A global recession in second half of 2023 expected to significantly hit IT spending

23 February, 2023
A global recession in second half of 2023 expected to significantly hit IT spending
Global information technology spending in 2023 is expected to be considerably affected by a recession, which is expected in the second half of the year, the president of the International Data Corporation has said.

IT spending by companies is set to grow by as much as 5.3 per cent on an annual basis to $3.3 trillion this year but could fall to about 3 per cent should a recession take hold, Crawford Del Prete told The National in an interview on the sidelines of the IDC CIO Summit in Dubai on Wednesday.

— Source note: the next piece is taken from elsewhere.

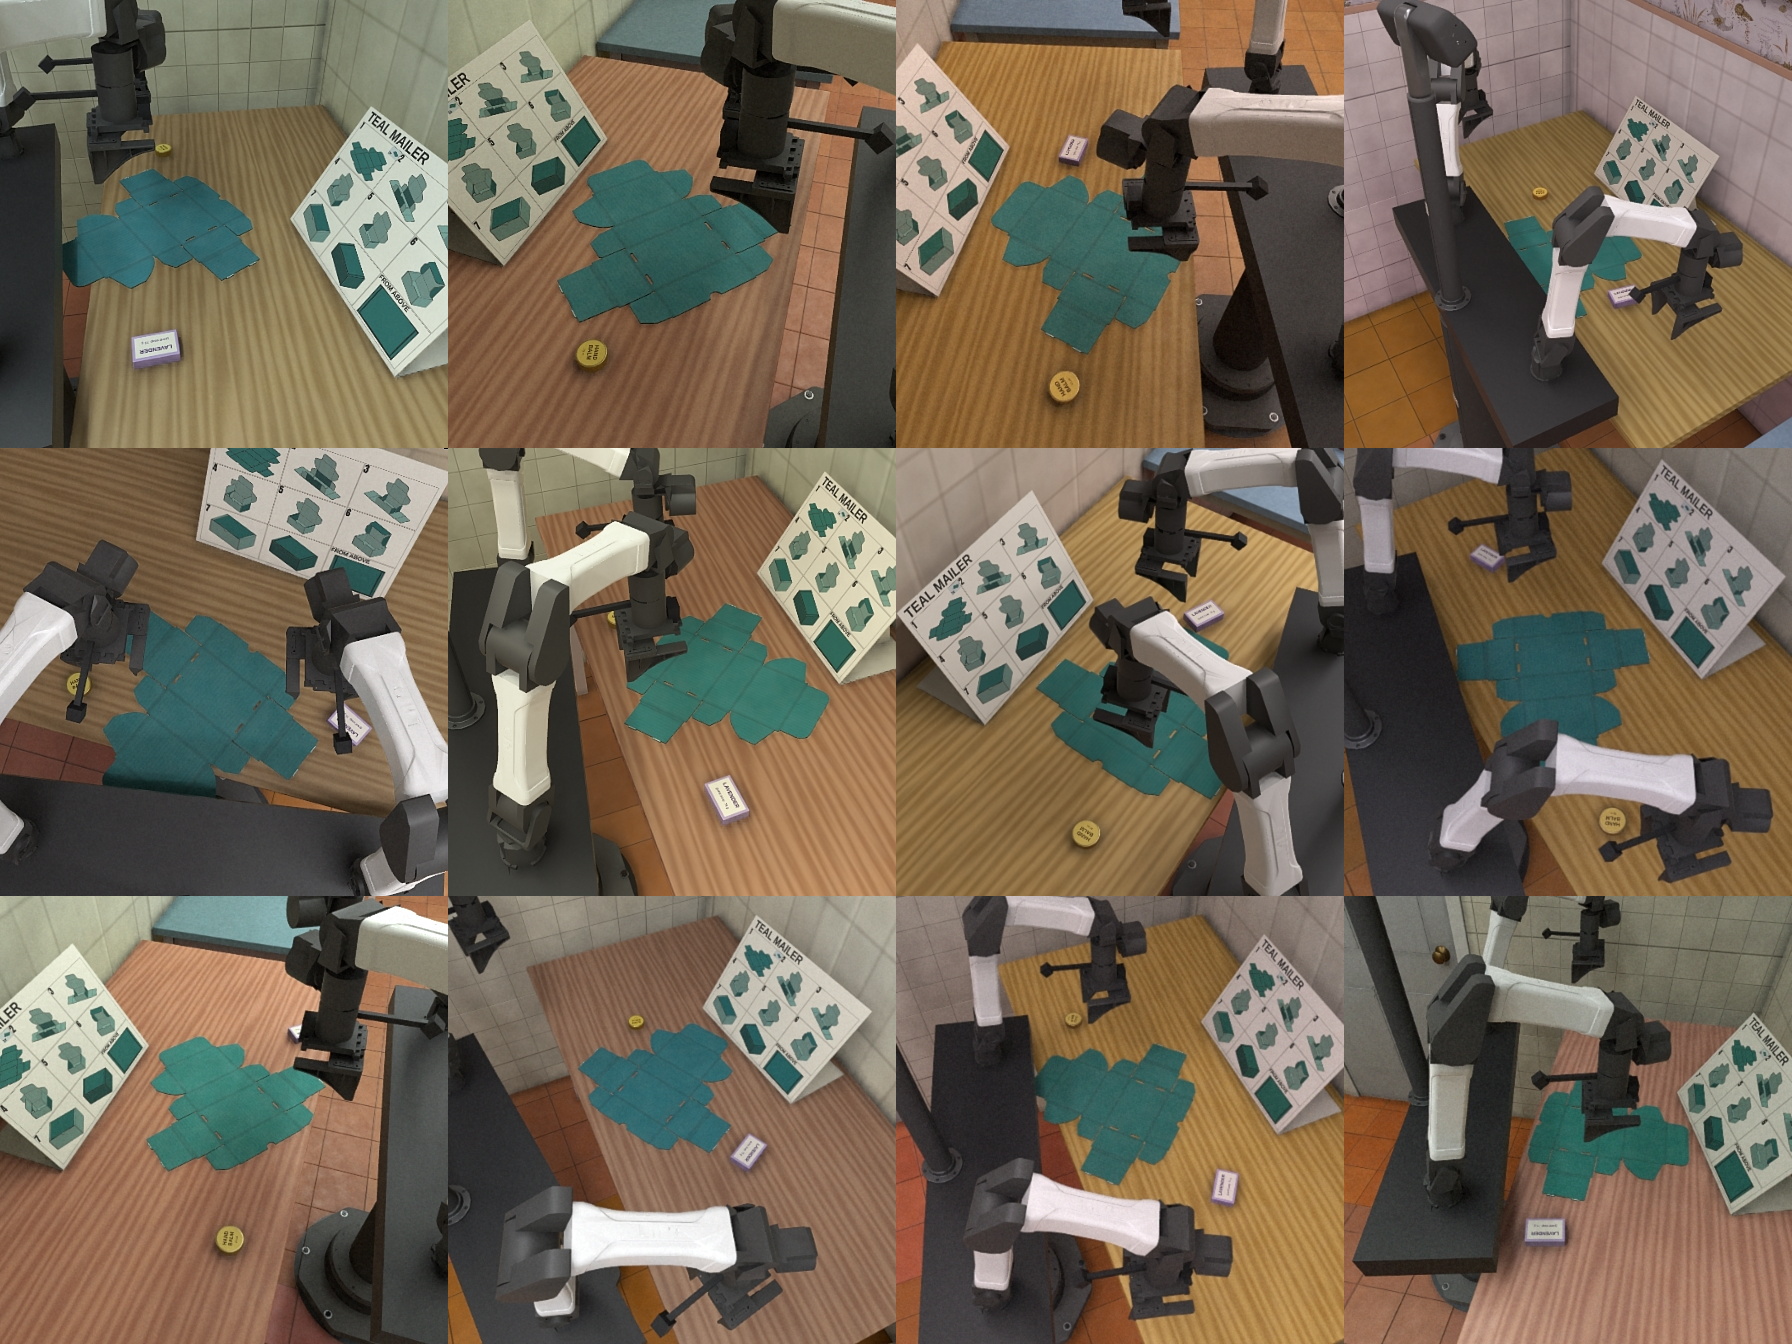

Inflation will be the main drag on the economy, presenting a tough task for monetary institutions such as the US Federal Reserve and the European Central Bank, he said.

“That, combined with geopolitical challenges associated with the war in Ukraine … and the opening up of China, from zero-Covid to a more open policy, will also place demand on good ground. All this will create a relatively inflationary environment,” Mr Del Prete said.

“The challenge for IT spending is that it takes potential dollars off the table that companies need to spend on other things, like the price of goods, services and energy. We would then see a deceleration in IT spending.” Still, a recession — often defined as two consecutive quarters of negative gross domestic product growth — this year “probably won't be that bad”, he said. Enterprises and governments have lauded the critical role that digital transformation plays in the economy and society, as the world prepares for a future powered by technology.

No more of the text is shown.